Foto: Das „Wonderwomb“-Ensmble in Marburg © Jan Bosch
Text:Detlev Baur, am 18. September 2022
Am Anfang ist die Sprache. Auf der kleinen Studiobühne des Hessischen Landestheaters in Marburg sind zu Beginn abgefilmte Münder in Großaufnahme zu sehen , die über die Bedeutung der Redekraft sprechen (Video: Rebecca Riedel). Mit diesem multimedial-theatralen Beginn kommt Eva Langes Uraufführung Amir Gudarzis Stück „Wonderwomb“ (zu deutsch etwa „Wunderleib“) schon sehr nahe. Denn der aus dem Iran stammende und seit 2009 in Wien lebende Autor vertraut als deutschsprachiger Autor in einem Maß der Kraft der Sprache, dass man bei der Textlektüre des Gewinnerstücks für den Kleist-Förderpreis 2022 auch an seine große österreichische Kollegin Elfriede Jelinek erinnert wird.
Öl und mehr
Zentrales Thema, eher Motiv, ist Öl, das schwarze Gold. Personifiziert taucht es auf als „Chor der toten Tiere, die zu Öl geworden sind“, auch als „Chor der toten Tiere, die durch Öl sterben, oder bereits gestorben sind“. Gudarzi beschreibt einen sehr weiten Bogen der Erdgeschichte bis zur Krise der Gegenwart, in der wir Menschen mit Hilfe fossiler Energien das Leben von Tieren und uns selbst zerstören. Er verhandelt in dem poetisch mäandernden Text aber auch menschliche Einzelschicksale, die mit seiner eigenen Biografie verwoben sind. Der Iran und andere Öl fördernde Länder sind Schauplätze, ebenso arabische Staaten, die New Yorker Börse oder Österreich. Das Stück ist eine weltumspannende Überforderung, reißt Einzelschicksale an und beschreibt eine abstrakte „Einheit“ der Leben spendenden Toten.
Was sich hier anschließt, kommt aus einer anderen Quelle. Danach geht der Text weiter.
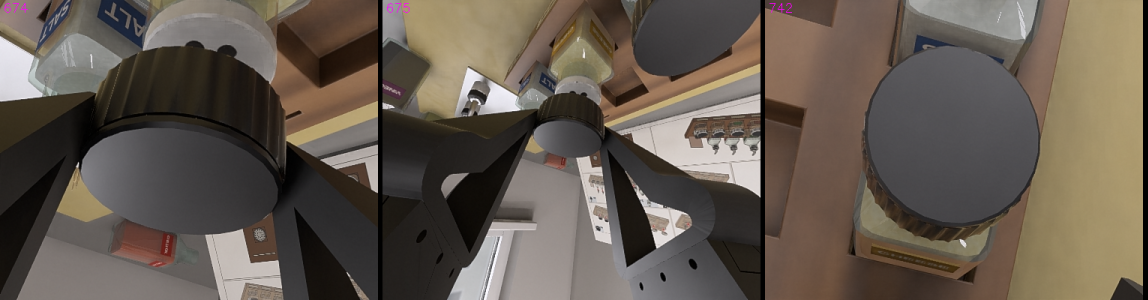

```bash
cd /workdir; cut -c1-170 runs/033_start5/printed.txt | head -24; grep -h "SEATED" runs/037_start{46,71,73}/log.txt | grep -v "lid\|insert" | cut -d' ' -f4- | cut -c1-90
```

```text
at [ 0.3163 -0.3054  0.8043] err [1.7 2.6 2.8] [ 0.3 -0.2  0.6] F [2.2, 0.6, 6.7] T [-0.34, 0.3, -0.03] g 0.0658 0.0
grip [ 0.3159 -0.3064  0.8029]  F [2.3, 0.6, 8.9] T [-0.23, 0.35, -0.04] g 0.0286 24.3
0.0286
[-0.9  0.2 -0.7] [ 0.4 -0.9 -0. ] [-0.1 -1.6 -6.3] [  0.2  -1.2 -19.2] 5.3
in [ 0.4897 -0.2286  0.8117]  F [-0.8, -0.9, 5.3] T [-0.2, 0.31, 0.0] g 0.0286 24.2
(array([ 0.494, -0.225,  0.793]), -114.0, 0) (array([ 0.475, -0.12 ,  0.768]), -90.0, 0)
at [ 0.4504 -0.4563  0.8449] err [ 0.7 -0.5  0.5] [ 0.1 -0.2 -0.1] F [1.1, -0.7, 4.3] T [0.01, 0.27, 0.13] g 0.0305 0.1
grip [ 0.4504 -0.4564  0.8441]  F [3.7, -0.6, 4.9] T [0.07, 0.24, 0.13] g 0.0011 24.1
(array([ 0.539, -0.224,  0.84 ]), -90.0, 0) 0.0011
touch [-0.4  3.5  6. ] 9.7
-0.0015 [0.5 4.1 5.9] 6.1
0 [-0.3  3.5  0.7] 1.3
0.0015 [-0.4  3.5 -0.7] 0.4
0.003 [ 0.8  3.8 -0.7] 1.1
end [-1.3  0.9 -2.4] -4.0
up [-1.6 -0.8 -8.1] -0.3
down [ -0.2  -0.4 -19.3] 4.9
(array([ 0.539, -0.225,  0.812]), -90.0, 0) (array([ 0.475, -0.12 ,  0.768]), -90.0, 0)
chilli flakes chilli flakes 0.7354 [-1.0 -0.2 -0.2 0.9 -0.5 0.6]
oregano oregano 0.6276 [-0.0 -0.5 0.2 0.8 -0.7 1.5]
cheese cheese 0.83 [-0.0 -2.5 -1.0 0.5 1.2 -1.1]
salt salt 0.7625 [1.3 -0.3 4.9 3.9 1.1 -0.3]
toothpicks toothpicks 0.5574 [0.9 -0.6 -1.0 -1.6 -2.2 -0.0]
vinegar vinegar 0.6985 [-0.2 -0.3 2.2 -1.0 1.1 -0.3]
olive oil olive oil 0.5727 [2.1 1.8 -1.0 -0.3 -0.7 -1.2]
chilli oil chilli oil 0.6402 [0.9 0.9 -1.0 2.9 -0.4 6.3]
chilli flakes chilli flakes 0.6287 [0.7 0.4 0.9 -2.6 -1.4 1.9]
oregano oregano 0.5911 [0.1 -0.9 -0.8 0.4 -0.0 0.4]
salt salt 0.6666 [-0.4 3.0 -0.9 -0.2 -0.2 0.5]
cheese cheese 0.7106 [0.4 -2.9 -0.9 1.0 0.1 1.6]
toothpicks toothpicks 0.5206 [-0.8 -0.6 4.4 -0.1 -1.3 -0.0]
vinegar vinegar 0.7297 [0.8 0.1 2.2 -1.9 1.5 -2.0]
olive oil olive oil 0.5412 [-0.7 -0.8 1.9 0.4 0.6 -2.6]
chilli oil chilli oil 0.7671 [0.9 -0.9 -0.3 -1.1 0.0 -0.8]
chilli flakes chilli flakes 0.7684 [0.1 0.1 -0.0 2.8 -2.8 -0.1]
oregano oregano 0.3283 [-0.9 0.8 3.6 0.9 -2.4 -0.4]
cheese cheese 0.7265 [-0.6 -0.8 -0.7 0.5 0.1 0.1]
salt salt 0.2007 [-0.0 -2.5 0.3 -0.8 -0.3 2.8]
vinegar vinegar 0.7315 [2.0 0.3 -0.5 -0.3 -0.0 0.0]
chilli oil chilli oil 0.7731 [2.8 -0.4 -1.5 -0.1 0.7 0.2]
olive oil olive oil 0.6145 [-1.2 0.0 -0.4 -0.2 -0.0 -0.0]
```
Weniger aktivistisch als Thomas Köck, ein anderer zeitgenössischer Autor aus Österreich, der mit großen poetischen Bildern, aber politisch konkreter die Krise der Menschheit beschreibt, vermengt Gudarzi in „Wonderwomb“ sehr gewagt – und faszinierend – große Themen wie Energiekrise, Fremdenfeindlichkeit bis hin zur Pandemie miteinander. Durch seine persönliche Perspektive entsteht da ein wirklich kosmopolitisches Theater, das jedoch leicht ins Unverbindliche abrutschen kann.
Chorische Kraft
Auf der von Plastiklappen umhängten Bühne (Carolin Mittler) agieren drei Erzähler*innen in goldglitzernden Anzügen (Kostüme: Agathe Mac Queen). Voll wird es dann auf der Bühne, wenn noch der Chor der Un-Toten, „Eine Einheit, Öl genannt“, dazu stößt (Saskia Boden-Dilling, Eike Mathis Hackmann, Anna Rausch, Silvia Schwinger und Mia Wiederstein) und schließlich die Gruppe der immer wieder auftauchenden Gestalten – „Protagonisten“ trifft ihre Rollen eher nicht –, anfangs als Superheld:innen (Lisa Grosche, Fanny Holzer, Ben Knop, Ulrike Walther und Konstatin Marsch, der kurzfristig für Sven Brormann einsprang). Bis die Spielebenen und Figuren angerissen sind, dauert es; die Gruppe der Öl-Wesen etwa wirkt vor allem chorisch einstudiert, verkörpert aber noch wenig eine spannungsreiche Gruppe.
Mit zunehmender Spieldauer der zweistündigen Inszenierung finden der schwer zu bändigende, schnell die Ebenen wechselnde Text und die Choreografie der 13 Akteur:innen im Raum immer besser zueinander. Eva Langes Regie setzt ganz auf die sprachliche und chorische Kraft der Darsteller:innen und setzt filmische Bilder oder akustische Elemente (Musik: Kathrin Vellrath) eher sparsam ein. Die irre Verschachtelung von Szenen um die (von der Tochter in Deutschland per Skype verfolgte) Operation einer Frau im Irak mittels High-Tech-Bohrer, die Erschließung eines neuen Ölfelds in Tadschikistan durch eine kilometerweit in die Erde reichende Bohrmaschine sowie die minutiös geplante Ermordung eines iranischen Generals per Drohne aus den USA bringt bei aller „zeitlosen Zeit“ im Stück auch konkretere Geschichten und Zeitabläufe, ja Schicksale in diese überbordende szenische Überforderung. Wie das Ensemble im chorischen Sprechen zusammenwächst ist beeindruckend. Aus dem ambitionierten Kunstwerk wird schließlich ein packendes Welttheater.